Secret key storage question
Gordon Worley
redbird at rbisland.cx
Tue Jun 18 20:10:02 CEST 2002
On Tuesday, June 18, 2002, at 12:19 PM, Frank Tobin wrote:
> Gordon Worley, on 2002-06-18, wrote:
>
>> I'm trying to figure out a couple of things. For example, if the
>> passphrase is being used to keep the secret keys unreadable, then am I
>> correct in thinking that your passphrase should be the same length as
>> the key it's protecting so that a brute force attack on either would
>> take just as long?
>
> Yes, but 'length' is an inappropriate term to use. 'strength' is
> better.
I use length assuming a passphrase made up of random bits.
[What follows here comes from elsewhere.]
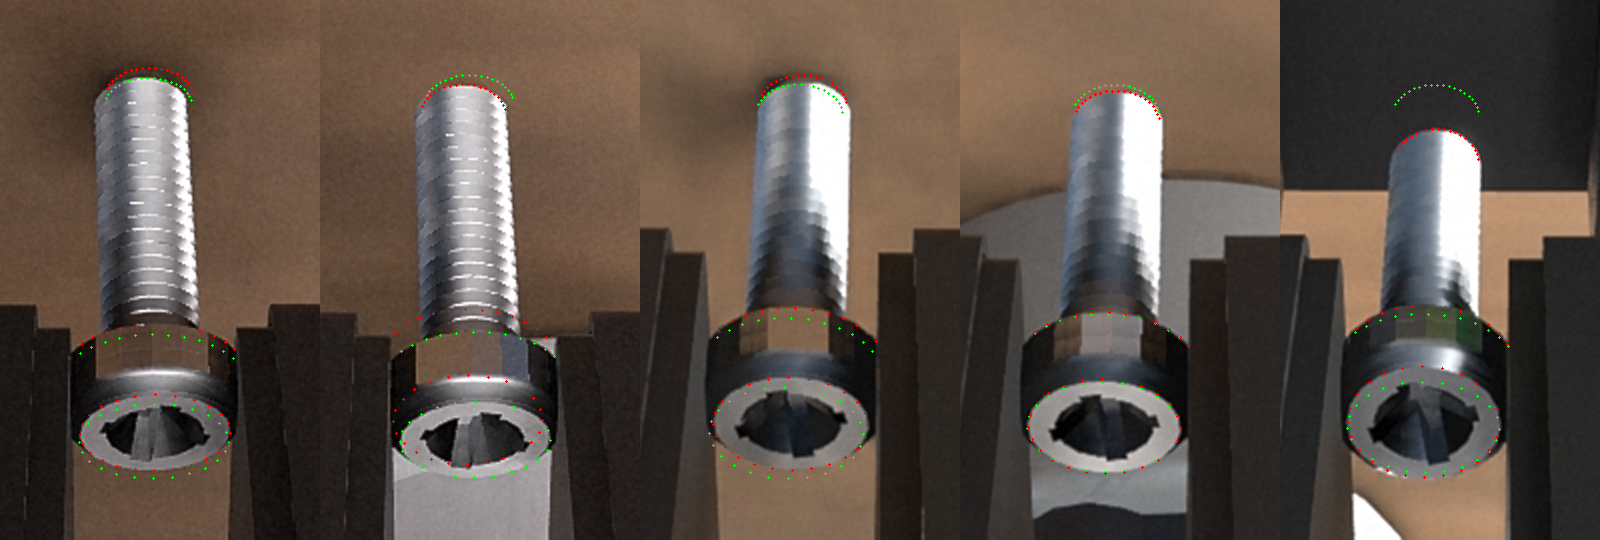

My reason
for brining this up is that some users want to use Apple's Keychain
program, which keeps all of their passphrases in one location, with the
Mac GPG applications. Before I looked at implementing this, though, I
wanted to know if there would be some benefit (i.e. there's some real
improved difficulty in hacking the key if someone got hold of your
secret keyring and the passphrase is long and random enough that the
user couldn't remember it without a program like Keychain).
A follow up question: what would be the longest reasonable length for a
passphrase (keeping in mind the other three factors David Shaw mentioned
that are involved in protecting a secret key)?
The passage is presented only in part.